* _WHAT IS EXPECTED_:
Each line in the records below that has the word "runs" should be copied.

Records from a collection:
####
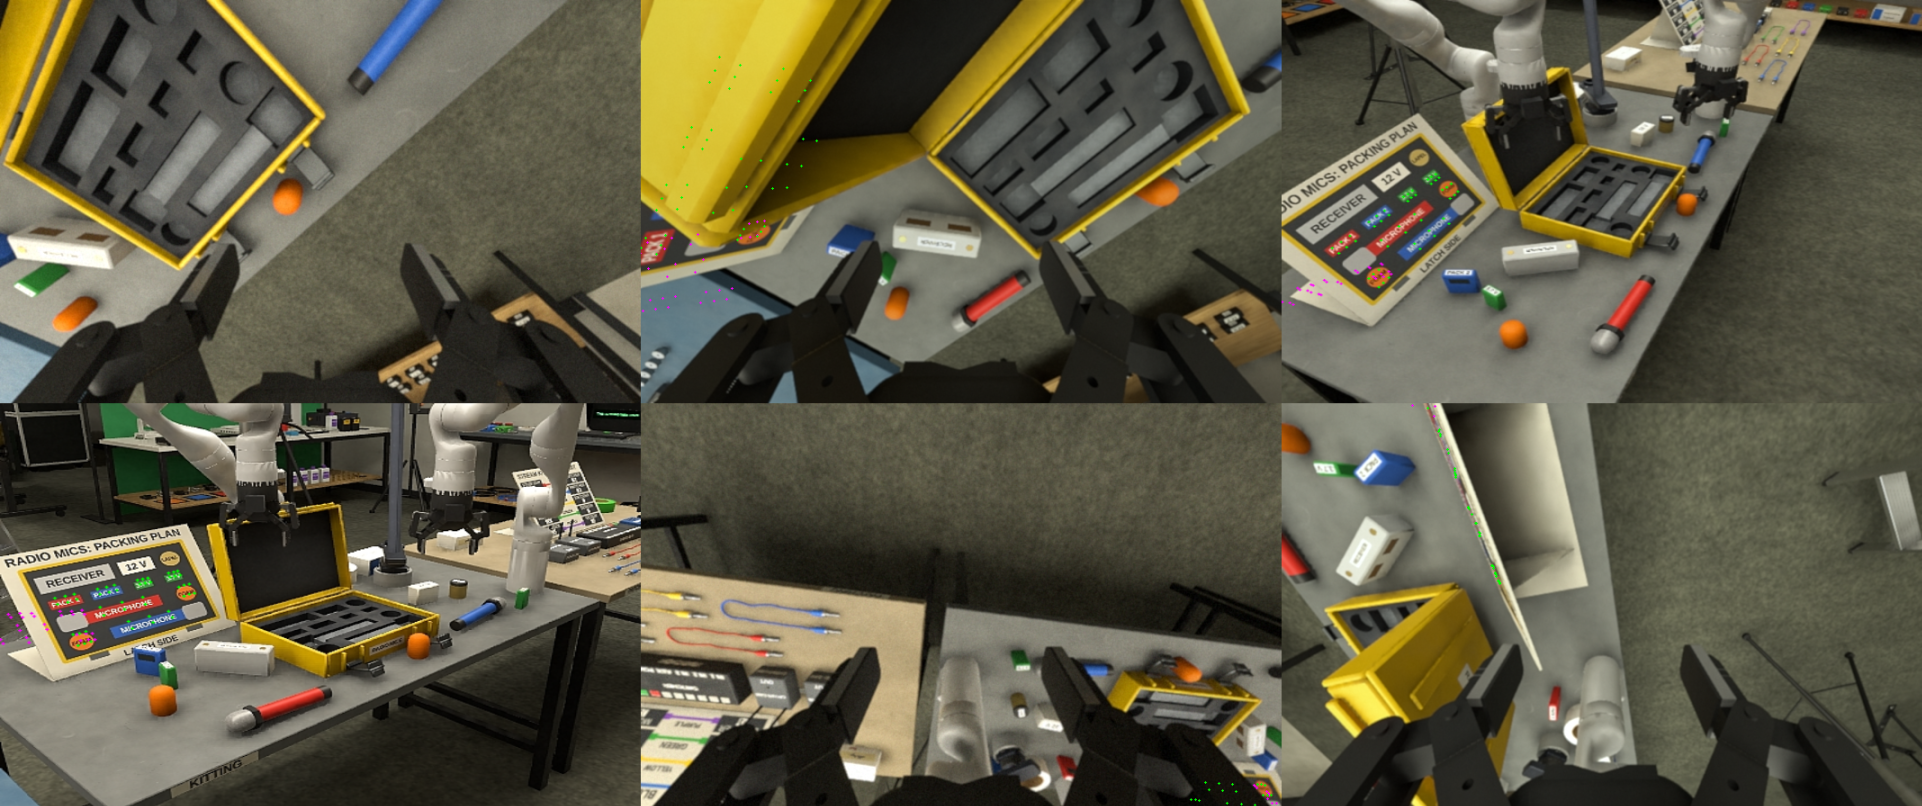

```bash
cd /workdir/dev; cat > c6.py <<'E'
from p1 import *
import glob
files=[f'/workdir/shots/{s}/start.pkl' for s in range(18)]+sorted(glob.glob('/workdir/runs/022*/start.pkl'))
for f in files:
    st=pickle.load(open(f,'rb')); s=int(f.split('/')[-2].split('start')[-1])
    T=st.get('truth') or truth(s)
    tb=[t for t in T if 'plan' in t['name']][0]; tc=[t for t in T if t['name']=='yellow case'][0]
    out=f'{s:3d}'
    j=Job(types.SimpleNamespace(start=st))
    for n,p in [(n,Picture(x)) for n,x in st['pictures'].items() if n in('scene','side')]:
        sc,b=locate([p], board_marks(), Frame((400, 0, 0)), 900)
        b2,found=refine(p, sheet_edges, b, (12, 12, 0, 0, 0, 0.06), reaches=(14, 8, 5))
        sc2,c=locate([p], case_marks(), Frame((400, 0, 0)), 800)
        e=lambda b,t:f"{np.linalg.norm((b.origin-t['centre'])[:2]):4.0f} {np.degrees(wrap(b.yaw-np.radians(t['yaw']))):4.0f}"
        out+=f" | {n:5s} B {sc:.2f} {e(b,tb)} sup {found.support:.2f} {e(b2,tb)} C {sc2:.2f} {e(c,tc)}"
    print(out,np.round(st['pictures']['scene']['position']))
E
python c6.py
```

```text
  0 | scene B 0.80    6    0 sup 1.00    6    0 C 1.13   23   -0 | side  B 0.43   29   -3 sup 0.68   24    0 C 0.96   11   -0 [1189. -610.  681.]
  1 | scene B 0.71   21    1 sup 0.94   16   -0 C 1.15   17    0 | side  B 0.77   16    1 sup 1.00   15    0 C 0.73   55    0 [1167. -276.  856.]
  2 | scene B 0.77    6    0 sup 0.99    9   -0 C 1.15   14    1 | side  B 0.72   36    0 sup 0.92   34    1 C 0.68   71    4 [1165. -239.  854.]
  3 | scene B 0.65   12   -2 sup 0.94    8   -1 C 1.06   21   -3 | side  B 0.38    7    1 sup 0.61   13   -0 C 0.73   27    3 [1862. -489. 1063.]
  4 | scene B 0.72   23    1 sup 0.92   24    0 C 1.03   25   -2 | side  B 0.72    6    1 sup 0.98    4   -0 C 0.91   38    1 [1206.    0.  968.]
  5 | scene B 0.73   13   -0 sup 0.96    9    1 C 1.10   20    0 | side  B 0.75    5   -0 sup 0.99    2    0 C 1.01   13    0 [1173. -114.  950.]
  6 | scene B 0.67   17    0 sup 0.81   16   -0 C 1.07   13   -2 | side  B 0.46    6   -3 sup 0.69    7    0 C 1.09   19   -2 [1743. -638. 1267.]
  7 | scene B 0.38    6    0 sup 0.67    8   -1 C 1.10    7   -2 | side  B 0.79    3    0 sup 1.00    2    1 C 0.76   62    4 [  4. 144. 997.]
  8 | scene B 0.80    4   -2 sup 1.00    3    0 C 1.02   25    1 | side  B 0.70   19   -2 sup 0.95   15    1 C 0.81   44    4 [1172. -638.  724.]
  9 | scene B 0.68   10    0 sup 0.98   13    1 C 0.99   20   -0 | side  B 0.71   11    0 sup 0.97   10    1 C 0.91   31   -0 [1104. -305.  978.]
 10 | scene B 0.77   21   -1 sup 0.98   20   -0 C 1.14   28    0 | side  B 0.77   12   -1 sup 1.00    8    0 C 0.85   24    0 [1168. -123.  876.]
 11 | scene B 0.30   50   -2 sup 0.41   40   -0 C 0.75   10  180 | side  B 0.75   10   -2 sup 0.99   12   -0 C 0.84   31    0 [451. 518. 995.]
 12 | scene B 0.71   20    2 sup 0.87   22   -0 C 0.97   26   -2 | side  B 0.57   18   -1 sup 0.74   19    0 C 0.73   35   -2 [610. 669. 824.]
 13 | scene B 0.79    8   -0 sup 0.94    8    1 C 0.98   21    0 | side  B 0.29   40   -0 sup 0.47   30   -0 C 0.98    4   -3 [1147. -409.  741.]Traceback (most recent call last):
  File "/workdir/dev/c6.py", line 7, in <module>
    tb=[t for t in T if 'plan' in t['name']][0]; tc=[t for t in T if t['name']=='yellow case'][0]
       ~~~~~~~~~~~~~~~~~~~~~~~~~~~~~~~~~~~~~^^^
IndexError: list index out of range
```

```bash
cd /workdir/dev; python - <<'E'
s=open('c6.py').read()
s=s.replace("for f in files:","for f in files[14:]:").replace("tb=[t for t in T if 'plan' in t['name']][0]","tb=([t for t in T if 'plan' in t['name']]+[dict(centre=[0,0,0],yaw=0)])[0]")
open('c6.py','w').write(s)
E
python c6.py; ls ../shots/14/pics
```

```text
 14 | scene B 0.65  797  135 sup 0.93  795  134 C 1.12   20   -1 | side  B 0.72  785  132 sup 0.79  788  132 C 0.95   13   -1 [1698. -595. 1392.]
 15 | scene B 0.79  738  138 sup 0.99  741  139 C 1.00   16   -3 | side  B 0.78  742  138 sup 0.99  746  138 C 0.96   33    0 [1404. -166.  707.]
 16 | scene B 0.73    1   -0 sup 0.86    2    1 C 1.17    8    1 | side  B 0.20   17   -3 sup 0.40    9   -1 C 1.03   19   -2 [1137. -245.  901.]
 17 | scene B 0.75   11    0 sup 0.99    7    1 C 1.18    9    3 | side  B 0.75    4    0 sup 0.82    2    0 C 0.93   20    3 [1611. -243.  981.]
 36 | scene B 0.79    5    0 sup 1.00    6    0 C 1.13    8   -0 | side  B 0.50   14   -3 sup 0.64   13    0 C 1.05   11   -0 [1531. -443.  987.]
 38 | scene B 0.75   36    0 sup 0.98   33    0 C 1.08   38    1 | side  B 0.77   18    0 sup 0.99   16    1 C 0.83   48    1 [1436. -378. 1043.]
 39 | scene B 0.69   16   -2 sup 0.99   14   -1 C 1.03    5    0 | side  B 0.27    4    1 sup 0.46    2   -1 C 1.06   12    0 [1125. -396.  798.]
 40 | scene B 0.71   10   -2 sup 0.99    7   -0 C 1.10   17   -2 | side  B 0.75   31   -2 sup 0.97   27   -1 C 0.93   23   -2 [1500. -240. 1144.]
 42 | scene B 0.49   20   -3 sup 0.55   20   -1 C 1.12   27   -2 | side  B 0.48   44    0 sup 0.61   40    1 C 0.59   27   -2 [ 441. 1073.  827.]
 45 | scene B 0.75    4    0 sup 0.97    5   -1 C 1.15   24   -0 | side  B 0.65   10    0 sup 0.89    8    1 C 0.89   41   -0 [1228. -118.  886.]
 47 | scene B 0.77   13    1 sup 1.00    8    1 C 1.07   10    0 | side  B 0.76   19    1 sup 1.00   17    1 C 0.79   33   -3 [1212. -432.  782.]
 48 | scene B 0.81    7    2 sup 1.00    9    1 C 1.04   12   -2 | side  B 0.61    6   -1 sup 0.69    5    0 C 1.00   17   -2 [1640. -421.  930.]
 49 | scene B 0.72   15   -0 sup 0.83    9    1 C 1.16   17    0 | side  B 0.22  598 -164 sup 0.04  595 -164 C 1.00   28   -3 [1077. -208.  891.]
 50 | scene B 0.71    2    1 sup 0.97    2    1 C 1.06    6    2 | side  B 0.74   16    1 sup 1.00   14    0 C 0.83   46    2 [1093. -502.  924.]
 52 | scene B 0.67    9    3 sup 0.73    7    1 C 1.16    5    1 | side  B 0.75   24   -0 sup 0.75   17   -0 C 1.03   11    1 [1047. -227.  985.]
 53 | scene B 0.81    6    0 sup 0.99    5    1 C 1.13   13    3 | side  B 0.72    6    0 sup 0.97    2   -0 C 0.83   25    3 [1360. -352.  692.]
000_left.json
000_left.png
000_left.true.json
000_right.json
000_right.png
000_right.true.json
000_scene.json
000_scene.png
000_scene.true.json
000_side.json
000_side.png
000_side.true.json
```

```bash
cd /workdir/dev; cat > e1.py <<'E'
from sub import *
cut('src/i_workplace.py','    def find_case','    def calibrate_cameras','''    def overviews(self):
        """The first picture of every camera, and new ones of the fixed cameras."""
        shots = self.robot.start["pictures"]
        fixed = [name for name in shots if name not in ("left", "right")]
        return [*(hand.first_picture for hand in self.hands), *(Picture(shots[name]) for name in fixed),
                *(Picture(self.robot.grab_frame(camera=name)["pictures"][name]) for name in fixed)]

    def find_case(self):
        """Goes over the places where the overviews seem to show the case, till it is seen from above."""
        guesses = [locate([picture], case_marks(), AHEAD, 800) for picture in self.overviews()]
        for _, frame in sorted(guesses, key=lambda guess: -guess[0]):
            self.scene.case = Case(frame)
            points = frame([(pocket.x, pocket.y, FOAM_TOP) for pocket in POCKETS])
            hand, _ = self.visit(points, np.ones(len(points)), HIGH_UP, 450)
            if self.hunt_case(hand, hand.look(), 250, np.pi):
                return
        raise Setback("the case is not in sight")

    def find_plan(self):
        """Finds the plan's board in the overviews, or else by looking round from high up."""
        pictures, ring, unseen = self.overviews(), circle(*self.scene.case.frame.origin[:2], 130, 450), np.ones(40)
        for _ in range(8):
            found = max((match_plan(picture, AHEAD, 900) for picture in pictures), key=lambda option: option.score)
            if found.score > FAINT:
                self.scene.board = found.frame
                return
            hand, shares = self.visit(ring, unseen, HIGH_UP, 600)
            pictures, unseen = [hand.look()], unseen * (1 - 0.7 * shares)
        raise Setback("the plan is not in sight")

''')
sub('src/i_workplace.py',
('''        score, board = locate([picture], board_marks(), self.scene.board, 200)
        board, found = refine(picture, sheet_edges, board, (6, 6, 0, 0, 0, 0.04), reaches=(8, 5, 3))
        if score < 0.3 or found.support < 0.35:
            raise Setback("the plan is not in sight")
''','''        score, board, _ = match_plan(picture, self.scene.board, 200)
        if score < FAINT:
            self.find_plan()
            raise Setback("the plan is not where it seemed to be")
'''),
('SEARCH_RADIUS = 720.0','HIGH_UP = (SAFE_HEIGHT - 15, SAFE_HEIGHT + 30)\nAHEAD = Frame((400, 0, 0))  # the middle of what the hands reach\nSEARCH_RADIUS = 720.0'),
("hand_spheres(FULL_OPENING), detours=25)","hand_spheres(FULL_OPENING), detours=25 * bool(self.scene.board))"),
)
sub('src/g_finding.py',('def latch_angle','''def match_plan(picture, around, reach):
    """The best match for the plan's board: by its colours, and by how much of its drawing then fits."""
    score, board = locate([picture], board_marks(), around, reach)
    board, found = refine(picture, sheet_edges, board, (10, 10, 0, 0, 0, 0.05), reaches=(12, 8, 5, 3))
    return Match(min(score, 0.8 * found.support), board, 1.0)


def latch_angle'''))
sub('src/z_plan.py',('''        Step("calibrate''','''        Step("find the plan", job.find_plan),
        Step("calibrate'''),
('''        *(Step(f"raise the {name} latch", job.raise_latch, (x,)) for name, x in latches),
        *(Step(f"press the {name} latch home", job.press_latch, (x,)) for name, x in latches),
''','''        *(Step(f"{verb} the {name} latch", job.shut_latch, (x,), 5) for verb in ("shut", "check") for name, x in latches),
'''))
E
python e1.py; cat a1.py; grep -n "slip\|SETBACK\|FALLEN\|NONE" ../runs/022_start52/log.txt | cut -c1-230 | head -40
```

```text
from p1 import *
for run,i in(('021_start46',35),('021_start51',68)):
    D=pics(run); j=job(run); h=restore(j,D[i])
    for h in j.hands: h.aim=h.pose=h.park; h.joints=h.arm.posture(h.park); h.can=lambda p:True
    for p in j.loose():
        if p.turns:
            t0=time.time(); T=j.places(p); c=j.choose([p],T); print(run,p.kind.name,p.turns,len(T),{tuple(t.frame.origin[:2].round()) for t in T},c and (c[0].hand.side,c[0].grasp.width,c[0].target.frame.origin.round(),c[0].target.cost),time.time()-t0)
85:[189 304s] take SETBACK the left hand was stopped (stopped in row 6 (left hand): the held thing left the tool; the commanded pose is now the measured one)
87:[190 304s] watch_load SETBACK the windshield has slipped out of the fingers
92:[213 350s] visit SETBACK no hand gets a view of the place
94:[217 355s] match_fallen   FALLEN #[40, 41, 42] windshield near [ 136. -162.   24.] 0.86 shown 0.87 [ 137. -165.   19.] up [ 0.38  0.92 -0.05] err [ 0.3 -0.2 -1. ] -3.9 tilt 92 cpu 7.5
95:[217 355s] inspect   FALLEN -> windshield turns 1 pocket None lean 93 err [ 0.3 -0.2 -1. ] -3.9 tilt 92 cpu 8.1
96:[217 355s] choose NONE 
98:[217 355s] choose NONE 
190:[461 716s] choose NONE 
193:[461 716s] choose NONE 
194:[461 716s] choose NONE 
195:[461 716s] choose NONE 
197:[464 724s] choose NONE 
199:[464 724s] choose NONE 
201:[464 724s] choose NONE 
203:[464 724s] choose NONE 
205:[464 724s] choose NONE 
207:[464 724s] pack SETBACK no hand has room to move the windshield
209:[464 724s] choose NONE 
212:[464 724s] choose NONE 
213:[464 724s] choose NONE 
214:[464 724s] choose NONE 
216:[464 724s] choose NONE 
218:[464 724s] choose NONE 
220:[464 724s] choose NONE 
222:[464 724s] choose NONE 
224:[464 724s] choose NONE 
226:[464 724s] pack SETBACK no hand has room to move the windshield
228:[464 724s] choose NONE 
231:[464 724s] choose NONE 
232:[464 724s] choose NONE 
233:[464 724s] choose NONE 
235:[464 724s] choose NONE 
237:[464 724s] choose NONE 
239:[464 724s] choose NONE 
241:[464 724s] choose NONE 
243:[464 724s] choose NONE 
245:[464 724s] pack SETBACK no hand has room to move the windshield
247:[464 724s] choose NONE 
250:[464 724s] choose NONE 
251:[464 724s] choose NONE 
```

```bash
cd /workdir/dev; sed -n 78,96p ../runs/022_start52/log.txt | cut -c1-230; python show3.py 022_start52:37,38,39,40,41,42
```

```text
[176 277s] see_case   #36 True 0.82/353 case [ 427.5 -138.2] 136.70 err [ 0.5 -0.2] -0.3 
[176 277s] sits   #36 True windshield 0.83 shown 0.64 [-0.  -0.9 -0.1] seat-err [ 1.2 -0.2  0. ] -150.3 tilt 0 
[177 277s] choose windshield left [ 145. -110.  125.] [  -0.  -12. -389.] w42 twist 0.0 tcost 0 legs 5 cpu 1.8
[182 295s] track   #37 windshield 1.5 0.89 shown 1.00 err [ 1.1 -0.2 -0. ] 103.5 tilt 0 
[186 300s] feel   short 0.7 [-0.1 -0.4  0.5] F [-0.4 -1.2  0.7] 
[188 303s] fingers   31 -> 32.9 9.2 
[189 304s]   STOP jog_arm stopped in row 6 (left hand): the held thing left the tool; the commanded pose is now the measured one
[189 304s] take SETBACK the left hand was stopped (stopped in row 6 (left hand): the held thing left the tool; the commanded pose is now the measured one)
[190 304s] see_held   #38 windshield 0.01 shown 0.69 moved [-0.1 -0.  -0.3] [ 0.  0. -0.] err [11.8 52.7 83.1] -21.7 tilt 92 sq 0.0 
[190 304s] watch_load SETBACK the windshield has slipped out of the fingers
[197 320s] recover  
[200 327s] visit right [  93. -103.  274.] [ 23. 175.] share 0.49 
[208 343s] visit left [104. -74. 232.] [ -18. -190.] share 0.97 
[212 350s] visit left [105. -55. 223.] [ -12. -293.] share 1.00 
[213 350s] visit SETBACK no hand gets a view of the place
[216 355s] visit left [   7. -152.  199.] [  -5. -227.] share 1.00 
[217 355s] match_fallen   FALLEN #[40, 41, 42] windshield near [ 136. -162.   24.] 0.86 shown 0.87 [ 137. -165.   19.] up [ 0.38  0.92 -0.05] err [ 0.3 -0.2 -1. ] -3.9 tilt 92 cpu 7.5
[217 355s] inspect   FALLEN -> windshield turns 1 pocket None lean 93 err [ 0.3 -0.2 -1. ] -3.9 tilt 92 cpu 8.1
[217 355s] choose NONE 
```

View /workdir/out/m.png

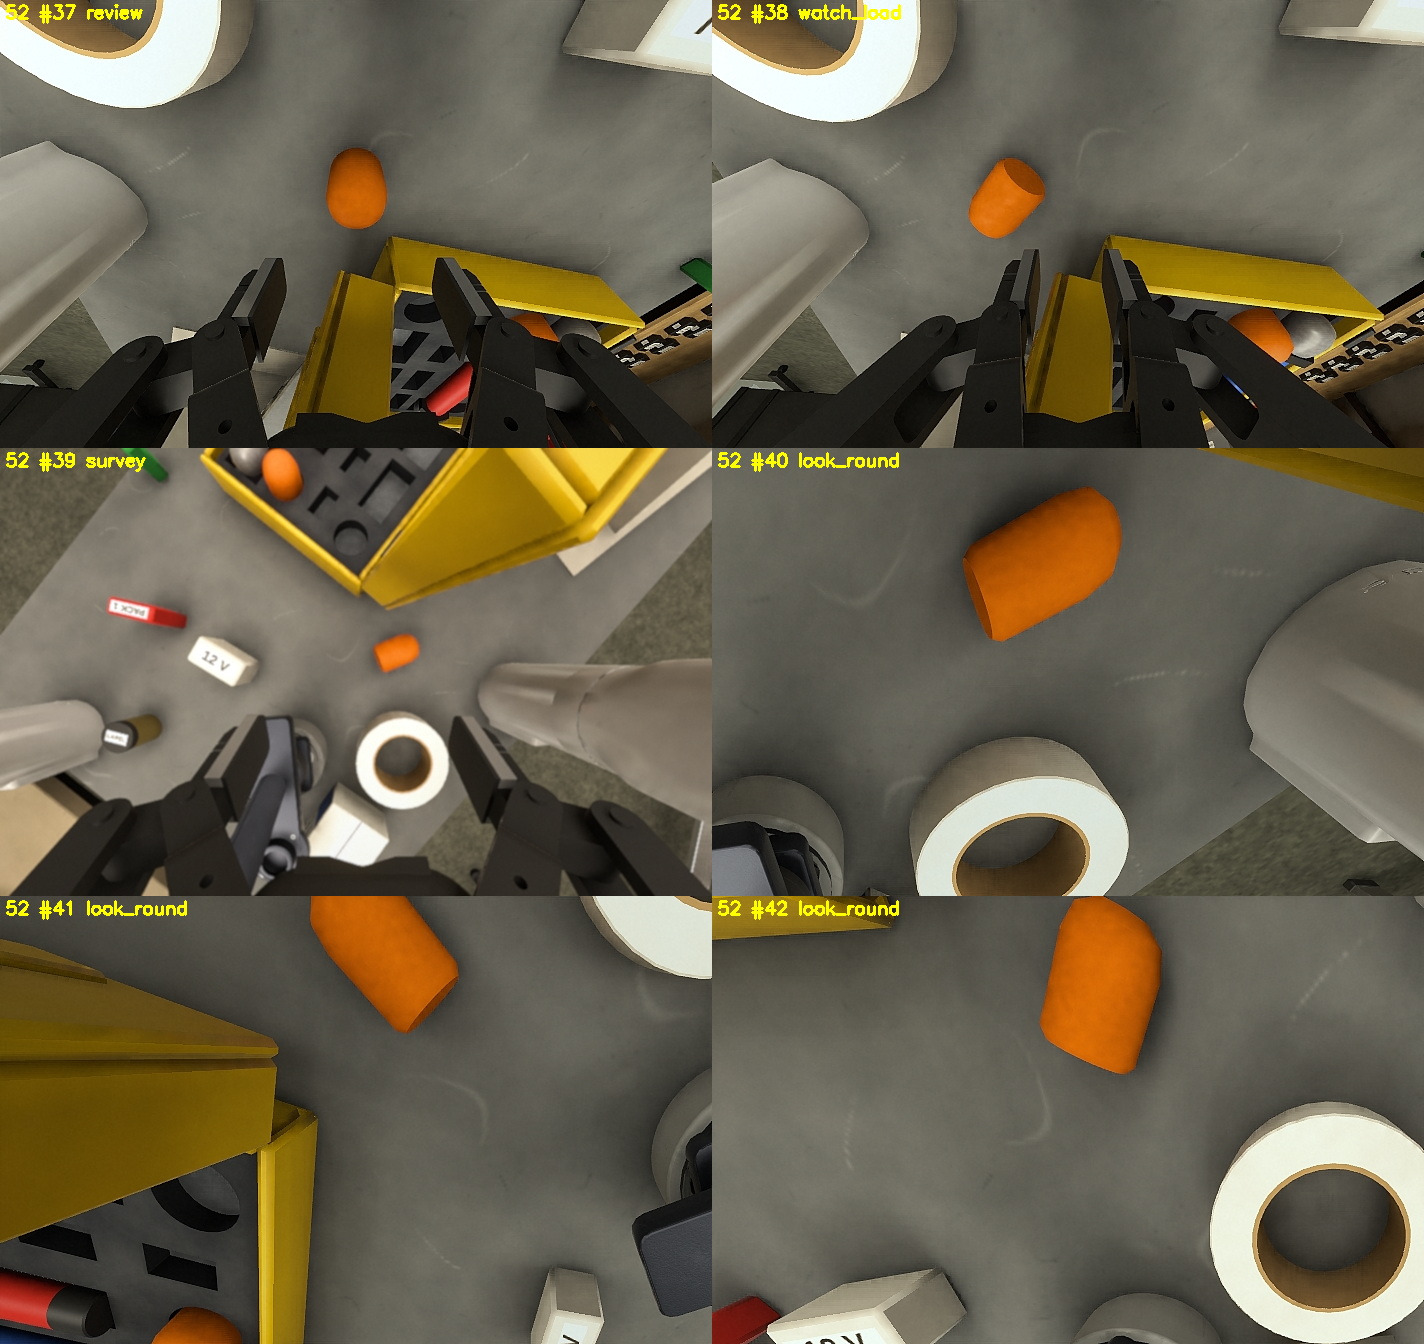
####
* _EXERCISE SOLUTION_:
files=[f'/workdir/shots/{s}/start.pkl' for s in range(18)]+sorted(glob.glob('/workdir/runs/022*/start.pkl'))
python e1.py; cat a1.py; grep -n "slip\|SETBACK\|FALLEN\|NONE" ../runs/022_start52/log.txt | cut -c1-230 | head -40
cd /workdir/dev; sed -n 78,96p ../runs/022_start52/log.txt | cut -c1-230; python show3.py 022_start52:37,38,39,40,41,42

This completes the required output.